Cathay Pacific Airways (0293) expects it to have a better financial performance this year than in 2024, despite the continuous losses made by budget airliner HK Express.
The group projects a “strong” financial result for the second half of the year, driven by increased capacity, solid passenger load factors and resilient cargo demand, according to a filing on Monday.
It is, however, partially offset by HK Express’ losses mainly due to various factors that negatively impacted travel demand to Japan.
Its associates, the majority of which are recognized three months in arrears, are expected to improve in the second half as compared to the first half of 2025, Cathay said, adding that it is also expected to book a non‑recurring gain of HK$900 million on a supplier settlement agreement in the second half.
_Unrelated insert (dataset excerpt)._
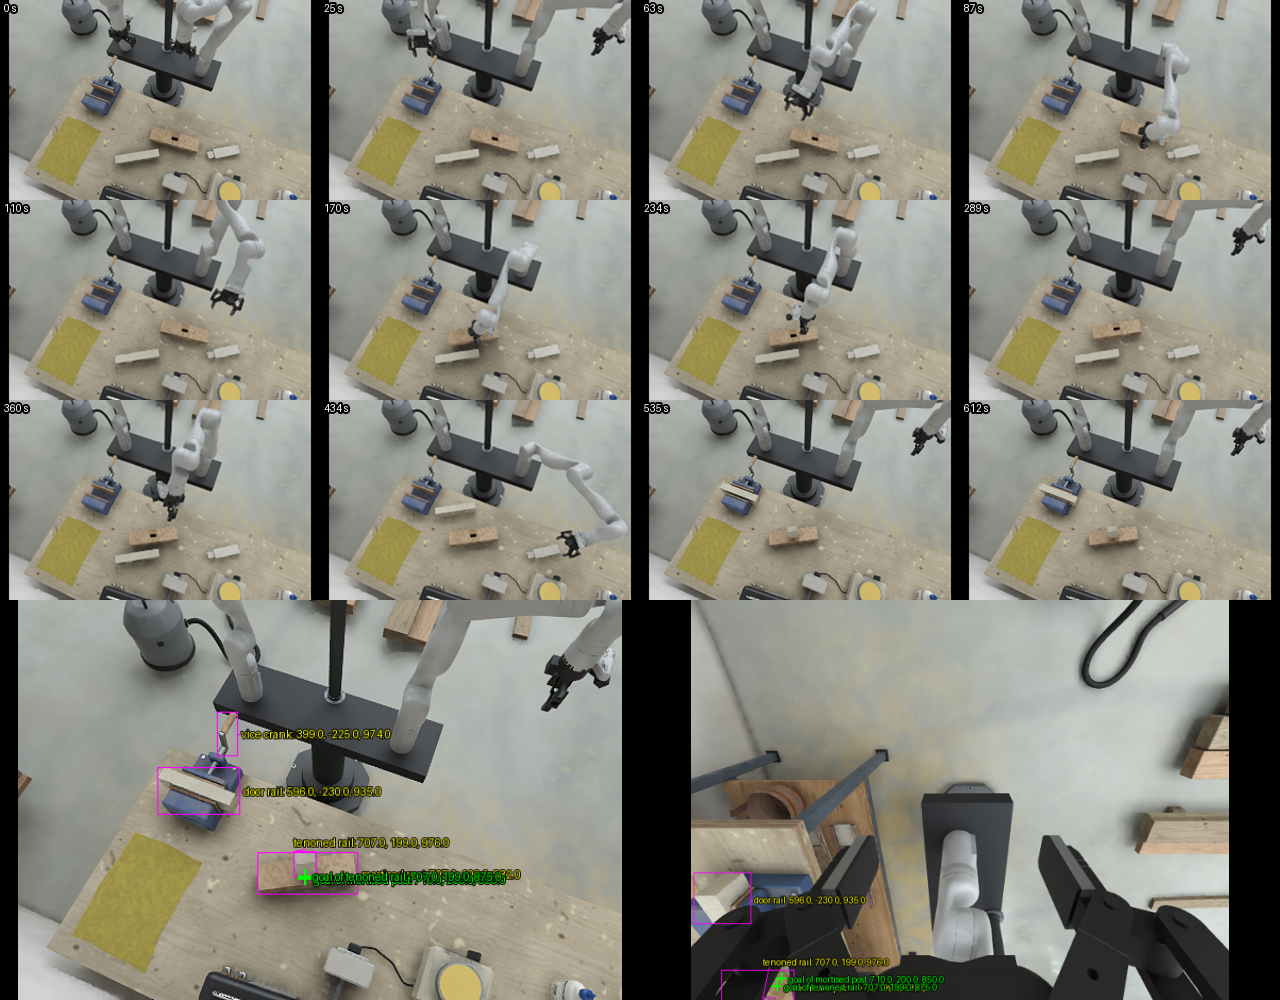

The local flagship carrier Cathay Pacific carried 26 percent more passengers to more than 2.5 million in November, bringing the total passenger number in the first 11 months of the year to 26.1 million, up by 27 percent from a year ago.
The airline recorded a monthly load factor of 87 percent last month, the highest in the past two years, driven by robust demand on its Northeast Asia routes.
“The outlook for the Christmas travel peak remains strong”, Cathay said, adding that the demand for the Lunar New Year holiday is also “promising”.
HK Express carried close to 640,000 passengers in November 2025, an increase of 27 percent year-on-year.
Bookings across the airline’s network remain “healthy” for December, it said.
On the cargo front, Cathay Cargo carried 10 percent more cargo in November 2025 than a year ago, driven by solid exports from the city and the mainland, alongside growth across its Southeast Asia and South Asia, Middle East and Africa routes.
While overall demand started to ease in the middle of this month, core demand on its key trade lanes is expected to hold up well, Cathay said.